CMOS-compatible multiple-wavelength oscillator for on-chip optical interconnects

Silicon photonics enables the fabrication of on-chip, ultrahigh-bandwidth optical networks that are critical for the future of microelectronics1,2,3. Several optical components necessary for implementing a wavelength division multiplexing network have been demonstrated in silicon. However, a fully integrated multiple-wavelength source capable of driving such a network has not yet been realized.

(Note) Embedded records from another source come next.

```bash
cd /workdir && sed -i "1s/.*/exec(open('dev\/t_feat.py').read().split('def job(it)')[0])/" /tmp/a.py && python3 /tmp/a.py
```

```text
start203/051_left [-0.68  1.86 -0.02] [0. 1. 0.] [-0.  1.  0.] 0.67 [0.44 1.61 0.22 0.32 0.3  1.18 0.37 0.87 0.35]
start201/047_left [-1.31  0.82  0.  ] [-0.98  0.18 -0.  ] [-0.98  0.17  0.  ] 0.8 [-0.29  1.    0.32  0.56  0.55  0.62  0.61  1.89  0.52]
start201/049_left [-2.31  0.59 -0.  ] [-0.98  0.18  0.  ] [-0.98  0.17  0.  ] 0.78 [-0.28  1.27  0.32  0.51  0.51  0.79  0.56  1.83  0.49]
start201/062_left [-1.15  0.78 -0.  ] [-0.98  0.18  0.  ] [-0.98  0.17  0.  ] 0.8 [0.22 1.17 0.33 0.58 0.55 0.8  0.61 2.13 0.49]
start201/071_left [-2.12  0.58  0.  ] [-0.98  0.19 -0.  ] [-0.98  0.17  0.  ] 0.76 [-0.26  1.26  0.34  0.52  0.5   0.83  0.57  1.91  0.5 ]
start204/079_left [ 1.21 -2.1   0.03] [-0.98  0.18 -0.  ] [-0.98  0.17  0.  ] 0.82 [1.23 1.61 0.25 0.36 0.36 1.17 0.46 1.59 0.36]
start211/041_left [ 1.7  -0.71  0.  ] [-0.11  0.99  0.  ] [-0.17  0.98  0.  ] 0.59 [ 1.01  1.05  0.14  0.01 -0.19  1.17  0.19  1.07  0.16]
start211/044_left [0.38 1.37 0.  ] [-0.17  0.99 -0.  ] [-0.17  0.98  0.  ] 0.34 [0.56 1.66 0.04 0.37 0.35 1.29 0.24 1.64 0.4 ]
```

Optical amplification, a necessary component for lasing, has been achieved on-chip through stimulated Raman scattering4,5, parametric mixing6 and by silicon nanocrystals7 or nanopatterned silicon8. Losses in most of these structures have prevented oscillation. Raman oscillators have been demonstrated9,10,11, but with a narrow gain bandwidth that is insufficient for wavelength division multiplexing. Here, we demonstrate the first monolithically integrated CMOS-compatible source by creating an optical parametric oscillator formed by a silicon nitride ring resonator on silicon. The device can generate more than 100 new wavelengths with operating powers below 50 mW. This source can form the backbone of a high-bandwidth optical network on a microelectronic chip. A monolithically integrated CMOS-compatible source is demonstrated using an optical parametric oscillator based on a silicon nitride ring resonator on silicon. Generating more than 100 wavelengths simultaneously and operating at powers below 50 mW, scientists say that it may form the basis of an on-chip high-bandwidth optical network.